Was lässt uns alt aussehen? Von Janne Kieselbach, dpa

Falten, Altersflecken, lichtes Haar: Wenn wir älter werden, sieht man
es uns an - ob wir wollen oder nicht. Doch nicht jeder Mensch altert
äußerlich gleich schnell. Und daran sind nicht nur die Gene schuld.

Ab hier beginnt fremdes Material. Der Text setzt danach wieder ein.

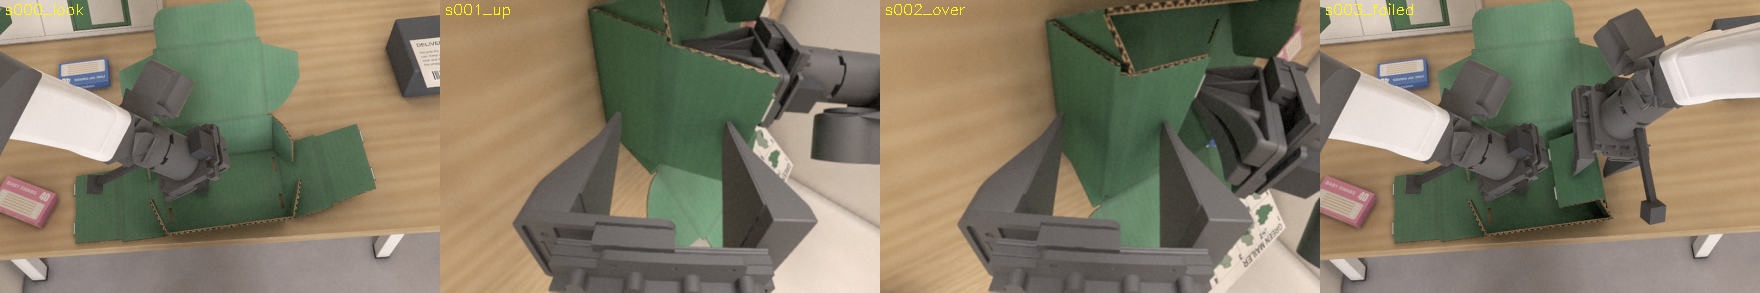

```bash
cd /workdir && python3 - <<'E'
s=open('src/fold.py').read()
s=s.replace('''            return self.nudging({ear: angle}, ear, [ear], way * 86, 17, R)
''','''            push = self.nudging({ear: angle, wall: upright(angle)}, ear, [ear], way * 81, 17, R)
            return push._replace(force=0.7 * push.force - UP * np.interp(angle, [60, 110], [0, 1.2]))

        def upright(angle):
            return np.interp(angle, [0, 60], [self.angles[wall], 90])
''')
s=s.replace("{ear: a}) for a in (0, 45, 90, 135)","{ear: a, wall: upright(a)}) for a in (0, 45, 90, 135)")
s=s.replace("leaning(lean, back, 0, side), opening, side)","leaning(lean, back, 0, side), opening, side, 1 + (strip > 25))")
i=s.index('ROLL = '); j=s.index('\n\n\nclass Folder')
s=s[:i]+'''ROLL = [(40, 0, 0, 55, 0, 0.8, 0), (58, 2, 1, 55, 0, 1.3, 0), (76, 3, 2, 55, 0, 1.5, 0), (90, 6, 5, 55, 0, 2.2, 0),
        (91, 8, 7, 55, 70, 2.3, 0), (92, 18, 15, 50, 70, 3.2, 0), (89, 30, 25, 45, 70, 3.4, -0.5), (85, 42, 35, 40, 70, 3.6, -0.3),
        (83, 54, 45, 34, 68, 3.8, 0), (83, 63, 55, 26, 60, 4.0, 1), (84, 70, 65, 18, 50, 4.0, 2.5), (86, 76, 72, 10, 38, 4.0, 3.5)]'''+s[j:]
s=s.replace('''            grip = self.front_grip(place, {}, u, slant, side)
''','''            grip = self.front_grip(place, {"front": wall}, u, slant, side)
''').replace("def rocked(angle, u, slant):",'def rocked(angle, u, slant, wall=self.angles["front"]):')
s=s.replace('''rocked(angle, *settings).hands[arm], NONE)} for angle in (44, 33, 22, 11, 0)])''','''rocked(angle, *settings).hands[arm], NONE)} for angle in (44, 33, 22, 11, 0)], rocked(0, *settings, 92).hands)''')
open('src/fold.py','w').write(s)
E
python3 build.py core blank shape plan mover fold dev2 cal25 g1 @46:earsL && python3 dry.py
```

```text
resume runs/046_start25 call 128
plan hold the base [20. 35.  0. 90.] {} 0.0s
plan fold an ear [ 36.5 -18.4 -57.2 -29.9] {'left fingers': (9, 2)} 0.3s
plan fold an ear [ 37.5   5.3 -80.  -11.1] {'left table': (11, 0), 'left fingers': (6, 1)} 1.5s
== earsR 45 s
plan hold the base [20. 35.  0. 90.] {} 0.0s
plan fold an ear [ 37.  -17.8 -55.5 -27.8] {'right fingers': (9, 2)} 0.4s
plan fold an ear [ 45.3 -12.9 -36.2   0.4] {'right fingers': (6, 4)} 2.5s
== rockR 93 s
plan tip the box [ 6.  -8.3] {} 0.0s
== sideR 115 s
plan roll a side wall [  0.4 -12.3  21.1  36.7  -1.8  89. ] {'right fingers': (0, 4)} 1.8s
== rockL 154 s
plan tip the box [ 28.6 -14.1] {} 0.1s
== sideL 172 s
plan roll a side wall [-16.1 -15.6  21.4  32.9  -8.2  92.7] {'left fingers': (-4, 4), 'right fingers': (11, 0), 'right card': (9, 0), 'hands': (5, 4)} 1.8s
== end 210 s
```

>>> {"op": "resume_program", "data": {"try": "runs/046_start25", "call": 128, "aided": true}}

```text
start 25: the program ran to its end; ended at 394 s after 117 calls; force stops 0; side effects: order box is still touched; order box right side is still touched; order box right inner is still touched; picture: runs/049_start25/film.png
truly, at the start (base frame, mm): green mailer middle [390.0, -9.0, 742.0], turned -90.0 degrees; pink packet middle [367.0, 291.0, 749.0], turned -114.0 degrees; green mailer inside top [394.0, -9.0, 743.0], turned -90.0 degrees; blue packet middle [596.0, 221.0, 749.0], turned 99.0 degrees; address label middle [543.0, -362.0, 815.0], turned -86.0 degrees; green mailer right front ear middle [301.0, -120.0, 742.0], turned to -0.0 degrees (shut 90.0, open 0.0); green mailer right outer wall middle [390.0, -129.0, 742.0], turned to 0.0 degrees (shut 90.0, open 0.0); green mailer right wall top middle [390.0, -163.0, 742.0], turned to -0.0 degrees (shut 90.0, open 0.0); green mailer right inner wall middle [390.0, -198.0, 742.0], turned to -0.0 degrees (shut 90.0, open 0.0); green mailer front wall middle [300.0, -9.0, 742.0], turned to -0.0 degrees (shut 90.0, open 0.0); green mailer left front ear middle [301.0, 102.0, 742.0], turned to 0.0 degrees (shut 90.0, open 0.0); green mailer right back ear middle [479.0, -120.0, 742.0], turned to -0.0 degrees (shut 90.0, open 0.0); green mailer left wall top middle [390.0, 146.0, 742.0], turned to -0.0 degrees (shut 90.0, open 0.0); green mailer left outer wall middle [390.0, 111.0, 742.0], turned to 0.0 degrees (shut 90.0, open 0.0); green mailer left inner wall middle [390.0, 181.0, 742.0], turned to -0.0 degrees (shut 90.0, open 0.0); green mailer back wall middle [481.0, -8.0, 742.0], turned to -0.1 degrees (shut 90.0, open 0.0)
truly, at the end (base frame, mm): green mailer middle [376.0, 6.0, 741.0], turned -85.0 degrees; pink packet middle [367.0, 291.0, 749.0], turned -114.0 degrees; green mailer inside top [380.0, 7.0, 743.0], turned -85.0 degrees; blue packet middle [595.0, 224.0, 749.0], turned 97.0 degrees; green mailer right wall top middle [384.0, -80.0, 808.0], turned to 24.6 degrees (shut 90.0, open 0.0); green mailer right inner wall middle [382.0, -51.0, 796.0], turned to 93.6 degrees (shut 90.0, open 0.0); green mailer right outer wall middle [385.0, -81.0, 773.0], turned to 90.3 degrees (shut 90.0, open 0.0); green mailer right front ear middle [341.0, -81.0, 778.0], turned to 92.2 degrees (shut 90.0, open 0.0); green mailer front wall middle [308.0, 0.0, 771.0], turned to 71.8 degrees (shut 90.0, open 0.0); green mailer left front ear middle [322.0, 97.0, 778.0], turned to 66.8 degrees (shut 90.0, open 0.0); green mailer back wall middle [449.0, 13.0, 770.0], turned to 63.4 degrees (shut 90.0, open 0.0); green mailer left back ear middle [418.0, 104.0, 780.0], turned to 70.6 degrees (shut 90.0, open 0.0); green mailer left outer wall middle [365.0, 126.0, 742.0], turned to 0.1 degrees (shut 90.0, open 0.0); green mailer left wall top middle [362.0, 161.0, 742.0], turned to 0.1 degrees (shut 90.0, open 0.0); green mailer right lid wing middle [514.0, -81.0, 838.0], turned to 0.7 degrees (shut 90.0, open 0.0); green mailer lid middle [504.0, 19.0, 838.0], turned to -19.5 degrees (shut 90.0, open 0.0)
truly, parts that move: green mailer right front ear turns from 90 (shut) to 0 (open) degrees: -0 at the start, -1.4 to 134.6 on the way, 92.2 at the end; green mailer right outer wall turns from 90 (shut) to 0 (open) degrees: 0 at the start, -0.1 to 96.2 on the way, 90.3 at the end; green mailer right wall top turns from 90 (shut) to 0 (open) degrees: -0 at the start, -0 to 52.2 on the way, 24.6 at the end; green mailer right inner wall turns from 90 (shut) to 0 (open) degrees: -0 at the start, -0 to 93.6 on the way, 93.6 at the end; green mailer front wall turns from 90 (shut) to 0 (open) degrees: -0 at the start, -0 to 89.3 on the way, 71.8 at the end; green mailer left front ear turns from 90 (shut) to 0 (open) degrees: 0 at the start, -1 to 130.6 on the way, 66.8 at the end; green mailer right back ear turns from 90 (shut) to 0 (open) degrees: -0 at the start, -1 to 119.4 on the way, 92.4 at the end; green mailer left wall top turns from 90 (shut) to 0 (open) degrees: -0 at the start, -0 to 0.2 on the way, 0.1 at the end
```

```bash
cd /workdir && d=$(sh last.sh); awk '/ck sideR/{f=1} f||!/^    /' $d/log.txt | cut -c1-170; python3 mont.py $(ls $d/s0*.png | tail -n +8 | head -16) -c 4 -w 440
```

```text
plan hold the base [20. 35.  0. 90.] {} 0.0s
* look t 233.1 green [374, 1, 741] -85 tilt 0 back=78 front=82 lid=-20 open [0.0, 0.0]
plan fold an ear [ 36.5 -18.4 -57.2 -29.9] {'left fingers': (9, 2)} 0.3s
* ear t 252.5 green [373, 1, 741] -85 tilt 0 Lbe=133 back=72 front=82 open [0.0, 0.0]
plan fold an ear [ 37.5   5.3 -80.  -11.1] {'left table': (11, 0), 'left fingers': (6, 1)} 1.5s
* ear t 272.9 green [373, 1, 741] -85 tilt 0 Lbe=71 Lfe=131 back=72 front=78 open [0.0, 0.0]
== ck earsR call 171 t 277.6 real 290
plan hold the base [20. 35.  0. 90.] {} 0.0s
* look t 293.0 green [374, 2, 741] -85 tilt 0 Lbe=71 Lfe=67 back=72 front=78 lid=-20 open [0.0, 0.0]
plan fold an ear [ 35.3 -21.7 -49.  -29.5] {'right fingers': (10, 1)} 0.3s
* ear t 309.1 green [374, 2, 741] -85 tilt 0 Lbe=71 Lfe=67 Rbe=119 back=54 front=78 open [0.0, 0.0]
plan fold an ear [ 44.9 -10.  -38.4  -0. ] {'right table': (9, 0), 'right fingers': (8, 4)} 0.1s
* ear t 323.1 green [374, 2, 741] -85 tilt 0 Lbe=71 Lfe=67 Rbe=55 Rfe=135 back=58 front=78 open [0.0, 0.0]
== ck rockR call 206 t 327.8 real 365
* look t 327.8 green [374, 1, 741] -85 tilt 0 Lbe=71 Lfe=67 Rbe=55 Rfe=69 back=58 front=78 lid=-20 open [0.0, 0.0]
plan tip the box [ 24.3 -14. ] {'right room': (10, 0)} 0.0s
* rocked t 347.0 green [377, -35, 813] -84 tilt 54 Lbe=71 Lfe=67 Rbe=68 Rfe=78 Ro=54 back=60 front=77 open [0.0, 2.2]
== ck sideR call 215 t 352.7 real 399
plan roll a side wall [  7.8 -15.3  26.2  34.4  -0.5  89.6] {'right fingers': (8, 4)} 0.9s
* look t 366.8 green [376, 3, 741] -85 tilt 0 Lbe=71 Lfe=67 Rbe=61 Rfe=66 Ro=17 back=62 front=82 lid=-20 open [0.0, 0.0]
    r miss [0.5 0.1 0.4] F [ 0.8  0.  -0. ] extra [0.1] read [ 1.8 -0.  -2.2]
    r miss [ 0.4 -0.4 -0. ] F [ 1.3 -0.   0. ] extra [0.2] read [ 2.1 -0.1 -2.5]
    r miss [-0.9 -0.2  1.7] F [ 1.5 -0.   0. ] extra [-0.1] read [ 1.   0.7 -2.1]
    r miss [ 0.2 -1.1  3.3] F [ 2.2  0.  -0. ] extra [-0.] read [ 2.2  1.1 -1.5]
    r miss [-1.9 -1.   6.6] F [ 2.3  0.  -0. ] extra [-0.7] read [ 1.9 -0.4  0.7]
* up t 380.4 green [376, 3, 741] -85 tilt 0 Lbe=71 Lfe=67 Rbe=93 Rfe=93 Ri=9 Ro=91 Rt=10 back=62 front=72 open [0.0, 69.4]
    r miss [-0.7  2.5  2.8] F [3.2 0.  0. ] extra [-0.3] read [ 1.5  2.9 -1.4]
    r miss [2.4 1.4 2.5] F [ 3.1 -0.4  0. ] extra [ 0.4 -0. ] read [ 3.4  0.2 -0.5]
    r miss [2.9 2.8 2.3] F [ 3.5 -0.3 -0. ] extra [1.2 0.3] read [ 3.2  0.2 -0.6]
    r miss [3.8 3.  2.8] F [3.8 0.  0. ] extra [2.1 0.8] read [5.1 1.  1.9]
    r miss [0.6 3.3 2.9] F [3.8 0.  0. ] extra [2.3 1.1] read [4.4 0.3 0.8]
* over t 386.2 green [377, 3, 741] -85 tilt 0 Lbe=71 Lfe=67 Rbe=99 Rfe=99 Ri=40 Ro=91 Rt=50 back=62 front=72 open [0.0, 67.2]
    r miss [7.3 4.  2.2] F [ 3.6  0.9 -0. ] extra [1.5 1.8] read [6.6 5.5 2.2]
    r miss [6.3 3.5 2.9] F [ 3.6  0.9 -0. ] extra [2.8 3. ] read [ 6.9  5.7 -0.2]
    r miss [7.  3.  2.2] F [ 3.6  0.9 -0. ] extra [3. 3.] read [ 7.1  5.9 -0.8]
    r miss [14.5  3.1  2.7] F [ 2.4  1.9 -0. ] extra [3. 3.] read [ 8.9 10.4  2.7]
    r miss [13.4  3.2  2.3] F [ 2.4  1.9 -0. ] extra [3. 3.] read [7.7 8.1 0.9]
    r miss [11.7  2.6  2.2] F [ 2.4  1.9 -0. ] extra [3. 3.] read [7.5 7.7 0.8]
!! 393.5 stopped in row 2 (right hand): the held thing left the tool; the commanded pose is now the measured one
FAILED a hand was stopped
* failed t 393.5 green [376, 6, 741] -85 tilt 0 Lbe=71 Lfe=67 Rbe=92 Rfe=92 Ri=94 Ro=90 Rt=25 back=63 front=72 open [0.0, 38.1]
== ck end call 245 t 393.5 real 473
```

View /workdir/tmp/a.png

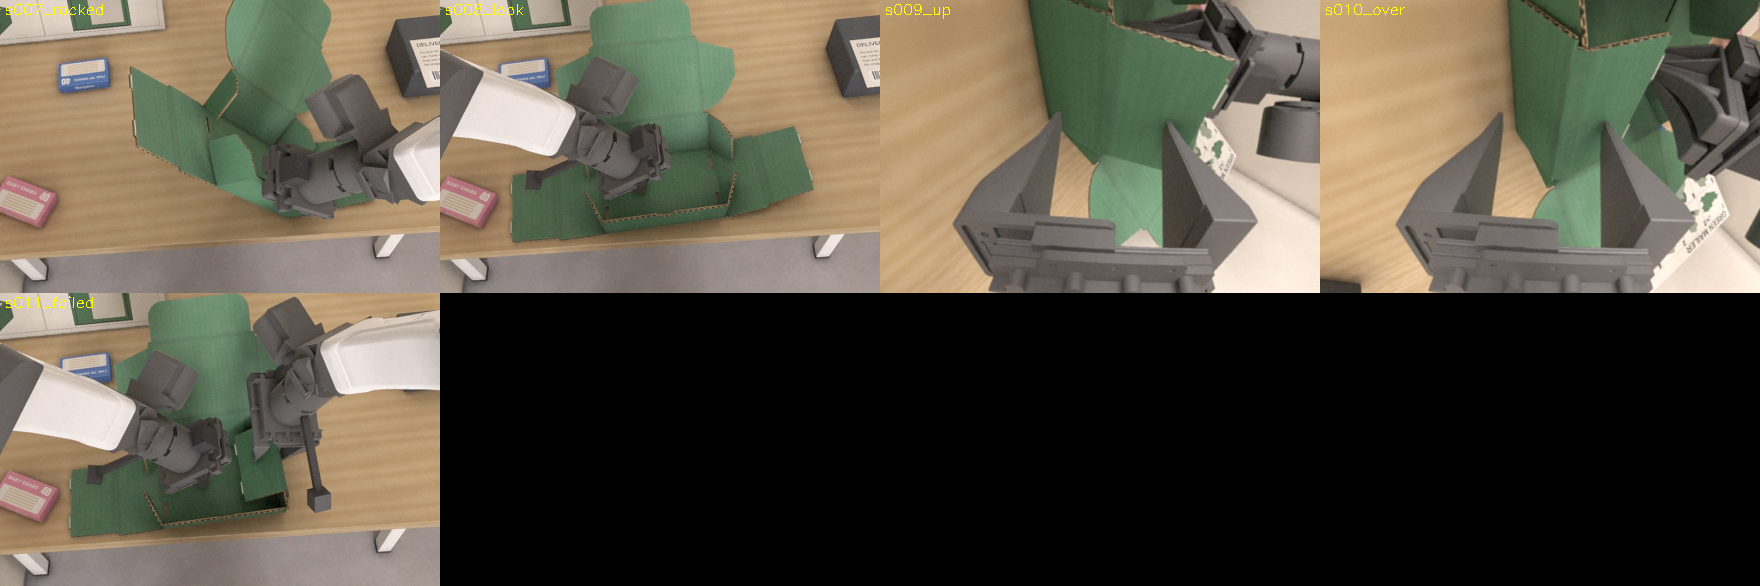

Berlin (dpa) - «Forever young» - Für immer jung wollte die deutsche
Band Alphaville bleiben, als sie den gleichnamigen Hit in den
Achtzigerjahren schrieb. «Es ist so hart, älter zu werden ohne jeden
Grund», sang Frontmann Marian Gold. Ein Leid, das viele Menschen
kennen - und das jährlich Milliarden in die Kassen der
Kosmetikindustrie spült.

Dabei lassen sich zunehmende Falten, Altersflecken und lichter
werdendes Haar nicht nur mit Cremes und Lotionen bekämpfen. Was viele
nicht wissen: Wie schnell wir äußerlich altern, hängt neben unseren
Genen ganz wesentlich davon ab, wie wir uns verhalten, wo wir leben
und wie wir mit unserer Umwelt umgehen.

Allein für Veränderungen der Haut, des größten sichtbaren Organs,
sind die Zahlen deutlich. «20 bis 30 Prozent der Hautveränderungen
werden durch genetische Faktoren bedingt. Die restlichen 70 bis 80
Prozent entstehen durch Umwelteinflüsse, zum Beispiel durch
UV-Strahlung und Luftverschmutzung», erklärt Jean Krutmann, Leiter
des Leibniz-Instituts für umweltmedizinische Forschung.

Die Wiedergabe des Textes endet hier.